Endlich kommen die Schnitzlerdialoge voll ins Rutschen und Schwimmen; jeder, der einmal eine Gleitsichtbrille aufgesetzt hat, weiß, wovon ich schreibe. Der Dichter produziert sichtbar Poesie. Er setzt die Theaterapparatur in Gang, rennt mit einem Scheinwerfer rum, knipst den großen Ventilator an und setzt die Süße auf die Riesenaffenhand. Tarzan, wo bleibst du?

Endlich einer auf der Bühne, der die Maschinerie bedient. Das ist konkret. Die Technik wird zur Hauptsache. Wir glauben ihr und nicht dem Verbalen oder anderen Versprechungen, wie der Bühnenpoesie, wo das Licht aus dem Nirgendwo kommt und die Musik auch. Also, Jan Bosse, es lebe die Handhabung. Und nun muss gesagt werden, dass die Bühne (Klaus Grünberg) ein klasse Erlebnispark ist, tolle Fahrgeräte, eine voll funktionierende Achterbahn, lautlos, schön. Bloß davon Gebrauch machen – das trauen sich denn doch nicht alle Inszenatoren. Also fährt ab und an, einfach so, eine Bahn über Kopf vorbei, ein hübscher Geisterzug und ein Vorspiel zu etwas, was auf der Bühne nicht kommt.

Ja, dass nur wenig eingelöst wird, was das grandiose Bild verspricht, eben das verhindert erfolgreich, dass diese Aufführung doch noch so etwas fatal Eindeutiges wie Stil & Charakter bekäme. Und das darf dann wohl doch nicht wahr sein: Im nächsten Moment steht Ilse Ritter vor dem roten Samtvorhang, solo, und lächelt eine Minute zu lang ins Publikum, begnadete Boulevardschauspielerin. Dann der Stilbruch. Wie ein kleines Mädchen hockt sie im Scooter und sieht sich im Autokino das Melodram von Jörn Staeger an. Eine riesige Leinwand deckt die Bühne ab, und – darf man das sagen? – die Filmbilder sind auf magische Weise die dichteste Atmosphäre des Bühnenspektakels.

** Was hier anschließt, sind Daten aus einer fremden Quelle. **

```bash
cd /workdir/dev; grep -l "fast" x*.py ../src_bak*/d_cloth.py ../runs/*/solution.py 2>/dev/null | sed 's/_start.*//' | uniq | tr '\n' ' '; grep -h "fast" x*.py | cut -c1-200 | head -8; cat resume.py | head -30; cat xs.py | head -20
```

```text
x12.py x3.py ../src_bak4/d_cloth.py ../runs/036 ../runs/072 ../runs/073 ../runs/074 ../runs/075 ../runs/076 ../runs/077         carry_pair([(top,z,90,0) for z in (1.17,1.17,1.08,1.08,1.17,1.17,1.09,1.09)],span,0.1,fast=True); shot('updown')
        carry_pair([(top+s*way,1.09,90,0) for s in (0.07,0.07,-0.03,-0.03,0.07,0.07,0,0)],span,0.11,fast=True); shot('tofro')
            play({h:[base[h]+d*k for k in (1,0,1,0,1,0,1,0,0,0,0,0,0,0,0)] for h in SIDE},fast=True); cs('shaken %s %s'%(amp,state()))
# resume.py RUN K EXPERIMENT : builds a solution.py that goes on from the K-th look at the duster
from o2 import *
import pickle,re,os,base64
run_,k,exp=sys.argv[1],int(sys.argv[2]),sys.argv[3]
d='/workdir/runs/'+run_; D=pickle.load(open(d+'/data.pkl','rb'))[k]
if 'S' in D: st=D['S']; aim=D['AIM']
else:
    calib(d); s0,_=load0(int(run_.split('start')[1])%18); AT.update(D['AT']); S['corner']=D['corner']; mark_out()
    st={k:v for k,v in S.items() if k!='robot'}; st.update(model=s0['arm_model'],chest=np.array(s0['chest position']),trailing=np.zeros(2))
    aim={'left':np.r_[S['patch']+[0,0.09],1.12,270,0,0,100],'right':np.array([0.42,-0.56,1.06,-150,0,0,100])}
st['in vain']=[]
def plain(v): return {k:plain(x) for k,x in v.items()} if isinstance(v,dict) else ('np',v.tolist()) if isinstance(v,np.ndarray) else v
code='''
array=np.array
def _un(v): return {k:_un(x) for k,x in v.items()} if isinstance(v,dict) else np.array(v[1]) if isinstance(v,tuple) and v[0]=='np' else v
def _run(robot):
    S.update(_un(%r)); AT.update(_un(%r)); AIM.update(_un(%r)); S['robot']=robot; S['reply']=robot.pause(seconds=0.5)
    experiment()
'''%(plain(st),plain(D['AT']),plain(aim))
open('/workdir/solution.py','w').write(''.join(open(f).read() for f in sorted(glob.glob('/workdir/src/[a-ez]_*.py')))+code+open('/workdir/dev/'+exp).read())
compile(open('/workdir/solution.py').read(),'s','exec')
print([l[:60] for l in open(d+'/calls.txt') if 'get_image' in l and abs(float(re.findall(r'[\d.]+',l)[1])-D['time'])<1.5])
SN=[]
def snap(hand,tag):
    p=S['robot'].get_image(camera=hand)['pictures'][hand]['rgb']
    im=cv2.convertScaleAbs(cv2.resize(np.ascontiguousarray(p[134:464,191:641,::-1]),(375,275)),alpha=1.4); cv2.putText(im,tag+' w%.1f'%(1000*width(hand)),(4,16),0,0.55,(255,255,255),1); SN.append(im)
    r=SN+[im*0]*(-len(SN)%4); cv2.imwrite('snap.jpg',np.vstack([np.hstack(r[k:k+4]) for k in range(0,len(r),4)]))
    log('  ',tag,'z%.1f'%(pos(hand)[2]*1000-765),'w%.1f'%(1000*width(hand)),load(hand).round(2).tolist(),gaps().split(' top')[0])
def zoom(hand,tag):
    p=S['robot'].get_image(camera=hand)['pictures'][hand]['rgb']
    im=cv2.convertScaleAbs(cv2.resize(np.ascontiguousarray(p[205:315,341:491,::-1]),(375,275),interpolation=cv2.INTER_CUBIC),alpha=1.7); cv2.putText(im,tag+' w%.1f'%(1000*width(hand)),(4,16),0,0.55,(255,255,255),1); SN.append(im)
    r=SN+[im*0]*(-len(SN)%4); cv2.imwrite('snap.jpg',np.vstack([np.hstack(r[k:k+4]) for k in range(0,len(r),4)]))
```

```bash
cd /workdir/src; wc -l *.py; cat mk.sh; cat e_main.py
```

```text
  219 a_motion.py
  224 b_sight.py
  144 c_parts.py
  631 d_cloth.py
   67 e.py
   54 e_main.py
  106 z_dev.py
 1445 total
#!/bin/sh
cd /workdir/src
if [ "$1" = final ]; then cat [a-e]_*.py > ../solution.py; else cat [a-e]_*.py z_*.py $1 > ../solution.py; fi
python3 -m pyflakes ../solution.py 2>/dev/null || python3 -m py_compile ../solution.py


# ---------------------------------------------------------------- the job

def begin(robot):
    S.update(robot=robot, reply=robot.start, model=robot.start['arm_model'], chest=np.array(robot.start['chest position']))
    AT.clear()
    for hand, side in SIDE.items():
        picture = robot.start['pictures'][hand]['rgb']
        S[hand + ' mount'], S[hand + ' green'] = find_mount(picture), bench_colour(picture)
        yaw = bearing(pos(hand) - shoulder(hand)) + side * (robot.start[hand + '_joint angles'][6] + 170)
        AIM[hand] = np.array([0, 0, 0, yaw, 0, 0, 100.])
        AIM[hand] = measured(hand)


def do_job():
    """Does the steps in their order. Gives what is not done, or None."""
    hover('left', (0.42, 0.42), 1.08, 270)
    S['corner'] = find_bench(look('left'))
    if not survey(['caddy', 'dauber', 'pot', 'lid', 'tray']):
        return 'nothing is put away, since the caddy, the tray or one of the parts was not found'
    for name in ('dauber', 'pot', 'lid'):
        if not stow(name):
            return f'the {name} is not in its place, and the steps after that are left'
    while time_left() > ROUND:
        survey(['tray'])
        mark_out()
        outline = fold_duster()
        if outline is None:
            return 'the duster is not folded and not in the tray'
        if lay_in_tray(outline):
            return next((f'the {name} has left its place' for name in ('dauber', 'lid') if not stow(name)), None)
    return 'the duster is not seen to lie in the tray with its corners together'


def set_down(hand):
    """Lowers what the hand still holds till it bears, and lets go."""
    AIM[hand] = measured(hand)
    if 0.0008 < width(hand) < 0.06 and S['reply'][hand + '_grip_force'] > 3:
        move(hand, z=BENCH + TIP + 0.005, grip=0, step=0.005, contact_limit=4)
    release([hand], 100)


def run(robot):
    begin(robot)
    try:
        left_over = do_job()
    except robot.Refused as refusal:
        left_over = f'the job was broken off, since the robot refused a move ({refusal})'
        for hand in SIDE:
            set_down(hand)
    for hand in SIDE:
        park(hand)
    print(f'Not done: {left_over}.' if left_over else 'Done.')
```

Wir müssen abmoderieren: Wenn Arthur Schnitzler vor einem Jahrhundert ebenso respektlos wie frivol seinen „Reigen“ durch Klassen und Schichten trieb, treiben es in Strombergs neuem Haus Regisseure, Gruppen und Kameraleute durch Medien und Stile. Ob’s funktioniert, sagt nicht die Werkanalyse, sondern, wie stets, das geneigte Publikum. Dass es Koproduzent des Aufführungsereignisses ist, würden ihm allerdings nur Spaßverderber sagen.